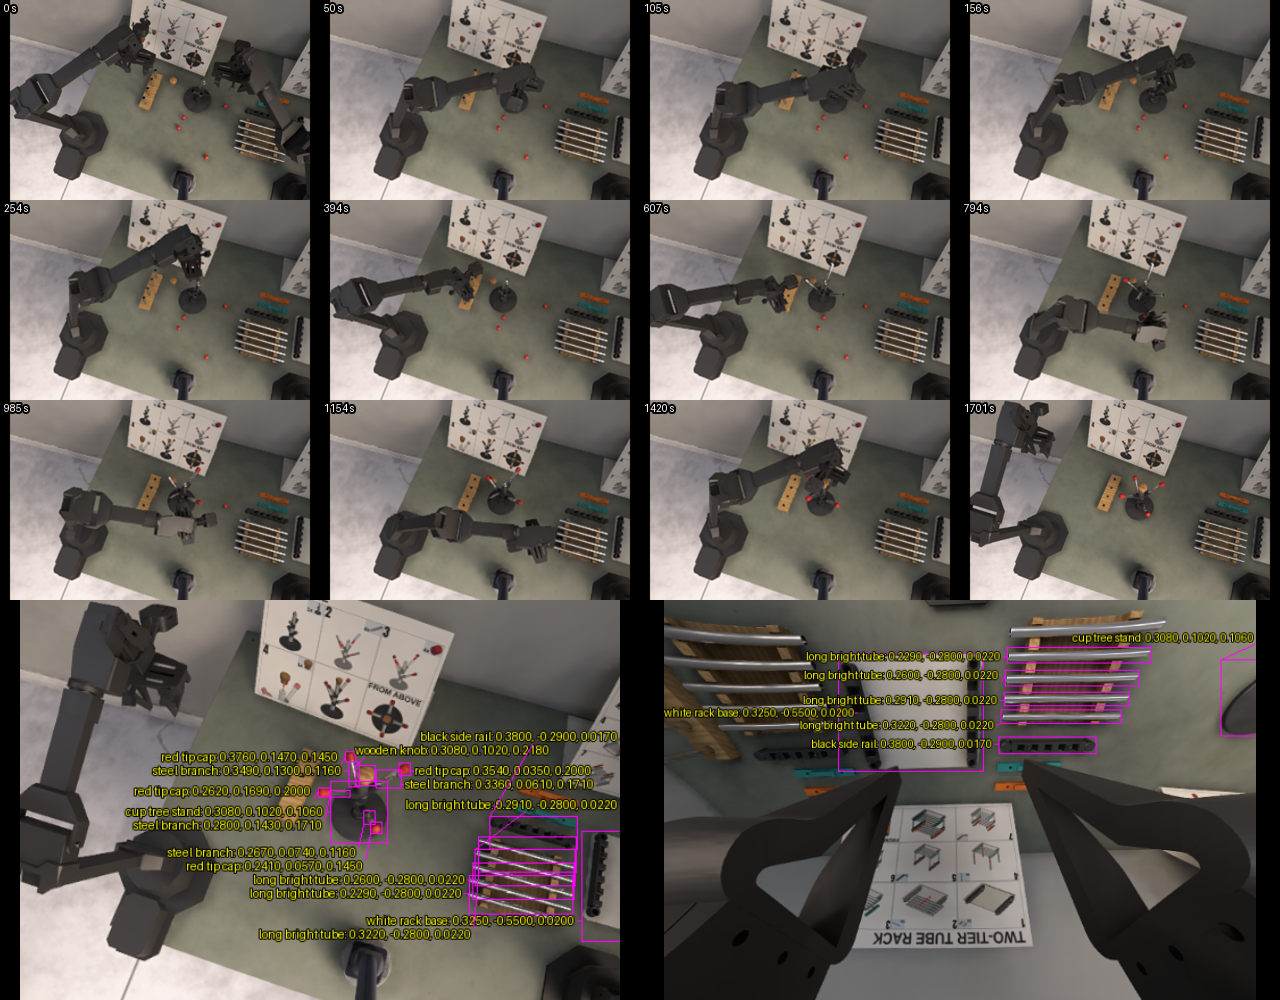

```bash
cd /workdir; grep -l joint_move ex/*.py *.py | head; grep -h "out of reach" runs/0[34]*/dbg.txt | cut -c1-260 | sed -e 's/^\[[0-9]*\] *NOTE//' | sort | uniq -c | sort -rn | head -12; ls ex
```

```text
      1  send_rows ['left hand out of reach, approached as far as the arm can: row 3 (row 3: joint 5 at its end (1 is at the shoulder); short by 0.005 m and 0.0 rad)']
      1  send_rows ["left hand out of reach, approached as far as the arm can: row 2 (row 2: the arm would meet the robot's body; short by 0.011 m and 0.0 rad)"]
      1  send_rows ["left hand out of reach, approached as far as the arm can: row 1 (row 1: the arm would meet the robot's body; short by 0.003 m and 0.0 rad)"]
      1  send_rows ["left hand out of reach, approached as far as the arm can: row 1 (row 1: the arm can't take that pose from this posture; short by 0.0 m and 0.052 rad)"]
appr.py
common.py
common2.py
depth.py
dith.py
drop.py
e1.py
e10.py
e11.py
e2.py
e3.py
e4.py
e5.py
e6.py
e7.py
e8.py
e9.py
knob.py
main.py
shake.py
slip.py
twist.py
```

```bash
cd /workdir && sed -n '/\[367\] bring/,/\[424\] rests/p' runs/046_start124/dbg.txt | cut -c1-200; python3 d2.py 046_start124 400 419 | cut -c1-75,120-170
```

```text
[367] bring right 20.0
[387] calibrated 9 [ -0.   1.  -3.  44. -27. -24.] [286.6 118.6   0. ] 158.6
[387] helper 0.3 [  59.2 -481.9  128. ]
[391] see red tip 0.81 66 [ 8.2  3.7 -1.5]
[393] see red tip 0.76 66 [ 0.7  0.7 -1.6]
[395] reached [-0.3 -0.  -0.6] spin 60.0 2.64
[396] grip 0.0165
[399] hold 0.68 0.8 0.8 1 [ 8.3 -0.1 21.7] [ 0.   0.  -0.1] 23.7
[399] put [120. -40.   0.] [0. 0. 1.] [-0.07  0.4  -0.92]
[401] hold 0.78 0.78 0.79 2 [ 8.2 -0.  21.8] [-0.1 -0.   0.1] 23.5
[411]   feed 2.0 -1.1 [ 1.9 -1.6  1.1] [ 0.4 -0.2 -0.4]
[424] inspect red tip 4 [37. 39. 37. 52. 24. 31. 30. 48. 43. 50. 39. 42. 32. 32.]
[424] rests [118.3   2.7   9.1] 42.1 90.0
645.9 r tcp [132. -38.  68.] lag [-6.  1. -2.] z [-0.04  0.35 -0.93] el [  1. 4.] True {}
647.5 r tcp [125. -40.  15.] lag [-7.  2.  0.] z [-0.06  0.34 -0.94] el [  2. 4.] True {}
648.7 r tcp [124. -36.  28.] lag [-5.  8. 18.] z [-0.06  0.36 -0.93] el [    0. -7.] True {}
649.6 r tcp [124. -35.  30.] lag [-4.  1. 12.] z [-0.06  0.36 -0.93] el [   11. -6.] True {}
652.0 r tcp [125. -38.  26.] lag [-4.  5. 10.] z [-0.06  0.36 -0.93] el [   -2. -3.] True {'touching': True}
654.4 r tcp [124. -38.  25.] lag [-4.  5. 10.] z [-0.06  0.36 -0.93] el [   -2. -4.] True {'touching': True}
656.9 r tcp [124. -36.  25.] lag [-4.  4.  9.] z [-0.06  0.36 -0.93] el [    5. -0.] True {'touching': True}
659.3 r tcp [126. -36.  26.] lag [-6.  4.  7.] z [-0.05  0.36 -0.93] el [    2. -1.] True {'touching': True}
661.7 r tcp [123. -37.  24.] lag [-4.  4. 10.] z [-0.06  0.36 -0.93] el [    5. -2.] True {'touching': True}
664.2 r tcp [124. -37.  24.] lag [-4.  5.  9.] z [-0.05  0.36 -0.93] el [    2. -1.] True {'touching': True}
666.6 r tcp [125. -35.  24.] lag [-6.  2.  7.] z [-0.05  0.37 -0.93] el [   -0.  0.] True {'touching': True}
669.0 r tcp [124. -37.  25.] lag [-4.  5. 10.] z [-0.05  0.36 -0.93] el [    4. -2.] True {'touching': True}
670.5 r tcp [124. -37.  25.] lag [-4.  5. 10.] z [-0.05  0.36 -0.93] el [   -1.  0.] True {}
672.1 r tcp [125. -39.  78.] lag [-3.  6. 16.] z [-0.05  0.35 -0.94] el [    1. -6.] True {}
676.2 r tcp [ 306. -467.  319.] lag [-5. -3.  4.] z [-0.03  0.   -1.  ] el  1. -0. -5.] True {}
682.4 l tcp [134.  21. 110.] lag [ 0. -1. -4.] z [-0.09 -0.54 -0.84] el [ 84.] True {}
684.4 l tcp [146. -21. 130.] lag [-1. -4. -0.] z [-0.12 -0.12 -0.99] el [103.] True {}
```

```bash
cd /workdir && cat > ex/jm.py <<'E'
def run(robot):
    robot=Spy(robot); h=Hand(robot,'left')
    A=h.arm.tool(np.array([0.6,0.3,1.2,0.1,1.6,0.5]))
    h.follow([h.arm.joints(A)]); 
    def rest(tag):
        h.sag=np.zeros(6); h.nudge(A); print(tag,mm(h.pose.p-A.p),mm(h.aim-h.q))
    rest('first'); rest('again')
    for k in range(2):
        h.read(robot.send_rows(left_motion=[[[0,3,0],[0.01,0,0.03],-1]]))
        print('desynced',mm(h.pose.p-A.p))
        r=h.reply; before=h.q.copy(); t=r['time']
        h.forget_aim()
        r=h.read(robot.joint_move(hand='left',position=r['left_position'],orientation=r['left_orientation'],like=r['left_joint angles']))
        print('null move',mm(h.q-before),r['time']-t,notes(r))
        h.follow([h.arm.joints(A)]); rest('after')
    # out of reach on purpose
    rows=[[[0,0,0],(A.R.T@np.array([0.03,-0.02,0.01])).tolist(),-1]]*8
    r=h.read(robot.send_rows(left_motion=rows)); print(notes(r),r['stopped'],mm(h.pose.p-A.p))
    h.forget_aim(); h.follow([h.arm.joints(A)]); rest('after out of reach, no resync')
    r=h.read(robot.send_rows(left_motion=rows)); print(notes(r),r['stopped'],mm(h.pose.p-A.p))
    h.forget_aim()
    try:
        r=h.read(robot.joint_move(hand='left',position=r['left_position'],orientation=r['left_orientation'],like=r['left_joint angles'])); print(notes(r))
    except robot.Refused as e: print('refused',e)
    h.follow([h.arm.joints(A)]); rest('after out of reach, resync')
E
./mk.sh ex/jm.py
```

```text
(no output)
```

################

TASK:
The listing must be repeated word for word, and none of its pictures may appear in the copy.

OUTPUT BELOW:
```bash
cd /workdir; grep -l joint_move ex/*.py *.py | head; grep -h "out of reach" runs/0[34]*/dbg.txt | cut -c1-260 | sed -e 's/^\[[0-9]*\] *NOTE//' | sort | uniq -c | sort -rn | head -12; ls ex
```

```text
      1  send_rows ['left hand out of reach, approached as far as the arm can: row 3 (row 3: joint 5 at its end (1 is at the shoulder); short by 0.005 m and 0.0 rad)']
      1  send_rows ["left hand out of reach, approached as far as the arm can: row 2 (row 2: the arm would meet the robot's body; short by 0.011 m and 0.0 rad)"]
      1  send_rows ["left hand out of reach, approached as far as the arm can: row 1 (row 1: the arm would meet the robot's body; short by 0.003 m and 0.0 rad)"]
      1  send_rows ["left hand out of reach, approached as far as the arm can: row 1 (row 1: the arm can't take that pose from this posture; short by 0.0 m and 0.052 rad)"]
appr.py
common.py
common2.py
depth.py
dith.py
drop.py
e1.py
e10.py
e11.py
e2.py
e3.py
e4.py
e5.py
e6.py
e7.py
e8.py
e9.py
knob.py
main.py
shake.py
slip.py
twist.py
```

```bash
cd /workdir && sed -n '/\[367\] bring/,/\[424\] rests/p' runs/046_start124/dbg.txt | cut -c1-200; python3 d2.py 046_start124 400 419 | cut -c1-75,120-170
```

```text
[367] bring right 20.0
[387] calibrated 9 [ -0.   1.  -3.  44. -27. -24.] [286.6 118.6   0. ] 158.6
[387] helper 0.3 [  59.2 -481.9  128. ]
[391] see red tip 0.81 66 [ 8.2  3.7 -1.5]
[393] see red tip 0.76 66 [ 0.7  0.7 -1.6]
[395] reached [-0.3 -0.  -0.6] spin 60.0 2.64
[396] grip 0.0165
[399] hold 0.68 0.8 0.8 1 [ 8.3 -0.1 21.7] [ 0.   0.  -0.1] 23.7
[399] put [120. -40.   0.] [0. 0. 1.] [-0.07  0.4  -0.92]
[401] hold 0.78 0.78 0.79 2 [ 8.2 -0.  21.8] [-0.1 -0.   0.1] 23.5
[411]   feed 2.0 -1.1 [ 1.9 -1.6  1.1] [ 0.4 -0.2 -0.4]
[424] inspect red tip 4 [37. 39. 37. 52. 24. 31. 30. 48. 43. 50. 39. 42. 32. 32.]
[424] rests [118.3   2.7   9.1] 42.1 90.0
645.9 r tcp [132. -38.  68.] lag [-6.  1. -2.] z [-0.04  0.35 -0.93] el [  1. 4.] True {}
647.5 r tcp [125. -40.  15.] lag [-7.  2.  0.] z [-0.06  0.34 -0.94] el [  2. 4.] True {}
648.7 r tcp [124. -36.  28.] lag [-5.  8. 18.] z [-0.06  0.36 -0.93] el [    0. -7.] True {}
649.6 r tcp [124. -35.  30.] lag [-4.  1. 12.] z [-0.06  0.36 -0.93] el [   11. -6.] True {}
652.0 r tcp [125. -38.  26.] lag [-4.  5. 10.] z [-0.06  0.36 -0.93] el [   -2. -3.] True {'touching': True}
654.4 r tcp [124. -38.  25.] lag [-4.  5. 10.] z [-0.06  0.36 -0.93] el [   -2. -4.] True {'touching': True}
656.9 r tcp [124. -36.  25.] lag [-4.  4.  9.] z [-0.06  0.36 -0.93] el [    5. -0.] True {'touching': True}
659.3 r tcp [126. -36.  26.] lag [-6.  4.  7.] z [-0.05  0.36 -0.93] el [    2. -1.] True {'touching': True}
661.7 r tcp [123. -37.  24.] lag [-4.  4. 10.] z [-0.06  0.36 -0.93] el [    5. -2.] True {'touching': True}
664.2 r tcp [124. -37.  24.] lag [-4.  5.  9.] z [-0.05  0.36 -0.93] el [    2. -1.] True {'touching': True}
666.6 r tcp [125. -35.  24.] lag [-6.  2.  7.] z [-0.05  0.37 -0.93] el [   -0.  0.] True {'touching': True}
669.0 r tcp [124. -37.  25.] lag [-4.  5. 10.] z [-0.05  0.36 -0.93] el [    4. -2.] True {'touching': True}
670.5 r tcp [124. -37.  25.] lag [-4.  5. 10.] z [-0.05  0.36 -0.93] el [   -1.  0.] True {}
672.1 r tcp [125. -39.  78.] lag [-3.  6. 16.] z [-0.05  0.35 -0.94] el [    1. -6.] True {}
676.2 r tcp [ 306. -467.  319.] lag [-5. -3.  4.] z [-0.03  0.   -1.  ] el  1. -0. -5.] True {}
682.4 l tcp [134.  21. 110.] lag [ 0. -1. -4.] z [-0.09 -0.54 -0.84] el [ 84.] True {}
684.4 l tcp [146. -21. 130.] lag [-1. -4. -0.] z [-0.12 -0.12 -0.99] el [103.] True {}
```

```bash
cd /workdir && cat > ex/jm.py <<'E'
def run(robot):
    robot=Spy(robot); h=Hand(robot,'left')
    A=h.arm.tool(np.array([0.6,0.3,1.2,0.1,1.6,0.5]))
    h.follow([h.arm.joints(A)]); 
    def rest(tag):
        h.sag=np.zeros(6); h.nudge(A); print(tag,mm(h.pose.p-A.p),mm(h.aim-h.q))
    rest('first'); rest('again')
    for k in range(2):
        h.read(robot.send_rows(left_motion=[[[0,3,0],[0.01,0,0.03],-1]]))
        print('desynced',mm(h.pose.p-A.p))
        r=h.reply; before=h.q.copy(); t=r['time']
        h.forget_aim()
        r=h.read(robot.joint_move(hand='left',position=r['left_position'],orientation=r['left_orientation'],like=r['left_joint angles']))
        print('null move',mm(h.q-before),r['time']-t,notes(r))
        h.follow([h.arm.joints(A)]); rest('after')
    # out of reach on purpose
    rows=[[[0,0,0],(A.R.T@np.array([0.03,-0.02,0.01])).tolist(),-1]]*8
    r=h.read(robot.send_rows(left_motion=rows)); print(notes(r),r['stopped'],mm(h.pose.p-A.p))
    h.forget_aim(); h.follow([h.arm.joints(A)]); rest('after out of reach, no resync')
    r=h.read(robot.send_rows(left_motion=rows)); print(notes(r),r['stopped'],mm(h.pose.p-A.p))
    h.forget_aim()
    try:
        r=h.read(robot.joint_move(hand='left',position=r['left_position'],orientation=r['left_orientation'],like=r['left_joint angles'])); print(notes(r))
    except robot.Refused as e: print('refused',e)
    h.follow([h.arm.joints(A)]); rest('after out of reach, resync')
E
./mk.sh ex/jm.py
```

```text
(no output)
```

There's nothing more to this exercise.